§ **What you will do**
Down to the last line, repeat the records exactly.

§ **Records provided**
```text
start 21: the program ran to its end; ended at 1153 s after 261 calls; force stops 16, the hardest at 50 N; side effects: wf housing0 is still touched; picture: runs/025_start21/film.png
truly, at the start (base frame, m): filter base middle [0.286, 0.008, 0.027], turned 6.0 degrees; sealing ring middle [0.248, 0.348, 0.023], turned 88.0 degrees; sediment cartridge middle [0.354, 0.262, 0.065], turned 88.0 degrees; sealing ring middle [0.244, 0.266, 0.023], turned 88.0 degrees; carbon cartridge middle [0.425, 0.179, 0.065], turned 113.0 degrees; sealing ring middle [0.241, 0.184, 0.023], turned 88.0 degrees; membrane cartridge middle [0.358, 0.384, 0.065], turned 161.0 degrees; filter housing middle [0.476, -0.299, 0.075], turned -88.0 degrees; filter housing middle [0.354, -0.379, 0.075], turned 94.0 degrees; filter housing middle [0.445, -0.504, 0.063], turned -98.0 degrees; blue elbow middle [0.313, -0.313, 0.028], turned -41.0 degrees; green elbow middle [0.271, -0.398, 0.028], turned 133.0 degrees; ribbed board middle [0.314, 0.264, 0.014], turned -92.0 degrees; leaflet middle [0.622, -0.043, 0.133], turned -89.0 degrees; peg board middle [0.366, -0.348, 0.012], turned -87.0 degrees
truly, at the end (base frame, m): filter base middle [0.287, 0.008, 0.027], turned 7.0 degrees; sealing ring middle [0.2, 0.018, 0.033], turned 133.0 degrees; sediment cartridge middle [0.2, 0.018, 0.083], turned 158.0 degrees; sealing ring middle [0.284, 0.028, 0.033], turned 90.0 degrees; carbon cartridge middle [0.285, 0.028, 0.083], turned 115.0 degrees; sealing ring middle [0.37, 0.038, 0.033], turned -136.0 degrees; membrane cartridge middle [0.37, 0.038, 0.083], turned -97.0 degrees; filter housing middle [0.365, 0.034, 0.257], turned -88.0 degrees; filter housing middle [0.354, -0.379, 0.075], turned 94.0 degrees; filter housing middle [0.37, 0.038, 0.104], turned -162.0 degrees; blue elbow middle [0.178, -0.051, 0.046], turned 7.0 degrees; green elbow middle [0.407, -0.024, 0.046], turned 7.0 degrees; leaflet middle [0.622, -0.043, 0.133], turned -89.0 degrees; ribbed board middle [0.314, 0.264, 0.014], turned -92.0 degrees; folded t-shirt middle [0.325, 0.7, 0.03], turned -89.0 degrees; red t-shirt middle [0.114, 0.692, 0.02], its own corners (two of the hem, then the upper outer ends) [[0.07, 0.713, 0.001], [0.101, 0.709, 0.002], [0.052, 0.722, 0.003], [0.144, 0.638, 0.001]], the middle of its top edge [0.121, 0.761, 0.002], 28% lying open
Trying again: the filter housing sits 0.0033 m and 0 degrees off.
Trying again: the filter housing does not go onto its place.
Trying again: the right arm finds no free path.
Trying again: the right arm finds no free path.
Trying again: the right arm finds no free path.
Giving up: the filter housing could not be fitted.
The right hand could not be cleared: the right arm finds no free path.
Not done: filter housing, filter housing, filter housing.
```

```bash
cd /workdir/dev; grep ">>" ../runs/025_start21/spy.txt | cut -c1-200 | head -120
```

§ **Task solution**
```text
start 21: the program ran to its end; ended at 1153 s after 261 calls; force stops 16, the hardest at 50 N; side effects: wf housing0 is still touched; picture: runs/025_start21/film.png
truly, at the start (base frame, m): filter base middle [0.286, 0.008, 0.027], turned 6.0 degrees; sealing ring middle [0.248, 0.348, 0.023], turned 88.0 degrees; sediment cartridge middle [0.354, 0.262, 0.065], turned 88.0 degrees; sealing ring middle [0.244, 0.266, 0.023], turned 88.0 degrees; carbon cartridge middle [0.425, 0.179, 0.065], turned 113.0 degrees; sealing ring middle [0.241, 0.184, 0.023], turned 88.0 degrees; membrane cartridge middle [0.358, 0.384, 0.065], turned 161.0 degrees; filter housing middle [0.476, -0.299, 0.075], turned -88.0 degrees; filter housing middle [0.354, -0.379, 0.075], turned 94.0 degrees; filter housing middle [0.445, -0.504, 0.063], turned -98.0 degrees; blue elbow middle [0.313, -0.313, 0.028], turned -41.0 degrees; green elbow middle [0.271, -0.398, 0.028], turned 133.0 degrees; ribbed board middle [0.314, 0.264, 0.014], turned -92.0 degrees; leaflet middle [0.622, -0.043, 0.133], turned -89.0 degrees; peg board middle [0.366, -0.348, 0.012], turned -87.0 degrees
truly, at the end (base frame, m): filter base middle [0.287, 0.008, 0.027], turned 7.0 degrees; sealing ring middle [0.2, 0.018, 0.033], turned 133.0 degrees; sediment cartridge middle [0.2, 0.018, 0.083], turned 158.0 degrees; sealing ring middle [0.284, 0.028, 0.033], turned 90.0 degrees; carbon cartridge middle [0.285, 0.028, 0.083], turned 115.0 degrees; sealing ring middle [0.37, 0.038, 0.033], turned -136.0 degrees; membrane cartridge middle [0.37, 0.038, 0.083], turned -97.0 degrees; filter housing middle [0.365, 0.034, 0.257], turned -88.0 degrees; filter housing middle [0.354, -0.379, 0.075], turned 94.0 degrees; filter housing middle [0.37, 0.038, 0.104], turned -162.0 degrees; blue elbow middle [0.178, -0.051, 0.046], turned 7.0 degrees; green elbow middle [0.407, -0.024, 0.046], turned 7.0 degrees; leaflet middle [0.622, -0.043, 0.133], turned -89.0 degrees; ribbed board middle [0.314, 0.264, 0.014], turned -92.0 degrees; folded t-shirt middle [0.325, 0.7, 0.03], turned -89.0 degrees; red t-shirt middle [0.114, 0.692, 0.02], its own corners (two of the hem, then the upper outer ends) [[0.07, 0.713, 0.001], [0.101, 0.709, 0.002], [0.052, 0.722, 0.003], [0.144, 0.638, 0.001]], the middle of its top edge [0.121, 0.761, 0.002], 28% lying open
Trying again: the filter housing sits 0.0033 m and 0 degrees off.
Trying again: the filter housing does not go onto its place.
Trying again: the right arm finds no free path.
Trying again: the right arm finds no free path.
Trying again: the right arm finds no free path.
Giving up: the filter housing could not be fitted.
The right hand could not be cleared: the right arm finds no free path.
Not done: filter housing, filter housing, filter housing.
```

```bash
cd /workdir/dev; grep ">>" ../runs/025_start21/spy.txt | cut -c1-200 | head -120
```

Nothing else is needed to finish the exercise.